Ultra-slow light is being used in non-linear optical processes. There are many schemes for taking advantage of the enhanced nonlinearities, but in particular we focus on a four-wave mixing double-v scheme in which the ground state coherence is produced by one set of laser fields and a weak signal scatters off this grating, resulting in parametric amplification of the remaining fourth field. Sokolov in Harris' group at Stanford and Hakuta and coworkers in Japan have polished this technique to a fine art. They produce a comb of Raman signals with frequencies extending from infrared well into the deep ultraviolet. In the foreseeable future we expect these techniques to generate Fourier-transform-limited ultra-short pulses.

Recently Hemmer pioneered phase-conjugate nonlinear optics that Zibrov and coworkers have extended to the production of non-degenerate parametric self-oscillation. In this latter context, Harris many years ago suggested the possibility of mirror-less oscillation building up from a vacuum with counter-propagating fields. Recent experiments have demonstrated that the effective phase-conjugation is generated spontaneously by the large nonlinear gain and intrinsic feedback associated with the coherent grating. This type of oscillator has an extremely narrow Schawlow-Townes type line width governed by the group delay of ultra-slow light in the medium rather than the storage time of light in a laser. The group delay is on the order of milliseconds or even seconds, whereas the typical laser light storage time is on the order of microseconds. Thus, the quantum line width of mirror-less parametric oscillators based on coherent grating slow light propagation is already a subject of considerable interest to technologists.

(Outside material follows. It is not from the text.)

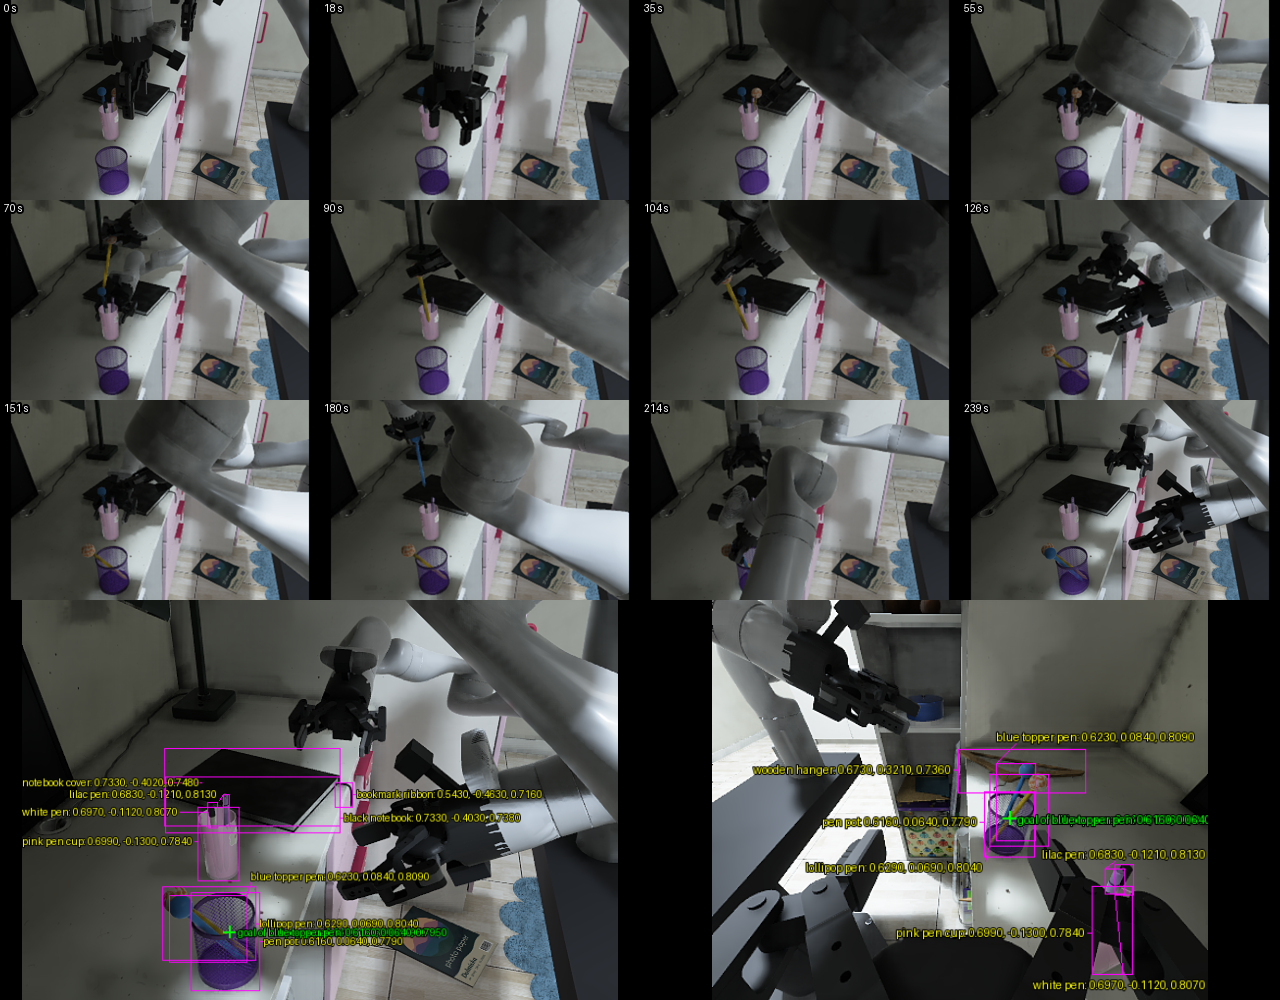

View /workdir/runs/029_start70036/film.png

Finally Tombesi et al. have presented a scheme for the complete quantum teleportation of a photon polarization state, made possible by using the ultra-large Kerr non-linearity. With ultra-slow light, their idea can be realized with presently available technology.

Conclusion

Ultraslow light and atomic coherence have already found many new applications in metrology, nonlinear optics at very low intensity, and in the interaction between light and moving atoms. Moreover, the coherence increases the coupling between light fields such that it becomes possible to study the interaction between single photons. It is already possible to store information about light and transport it in space and time, change its frequency, and time-reverse the light's propagation. The time when novel applications in quantum nonlinear optics and quantum information processing through the use of frozen light will fast be upon us.

Marlan O. Scully is Distinguished Professor of Physics, and director of the Center of Theoretical Physics. George R. Welch is an Associate Professor of Physics. Both are at Texas A&M University.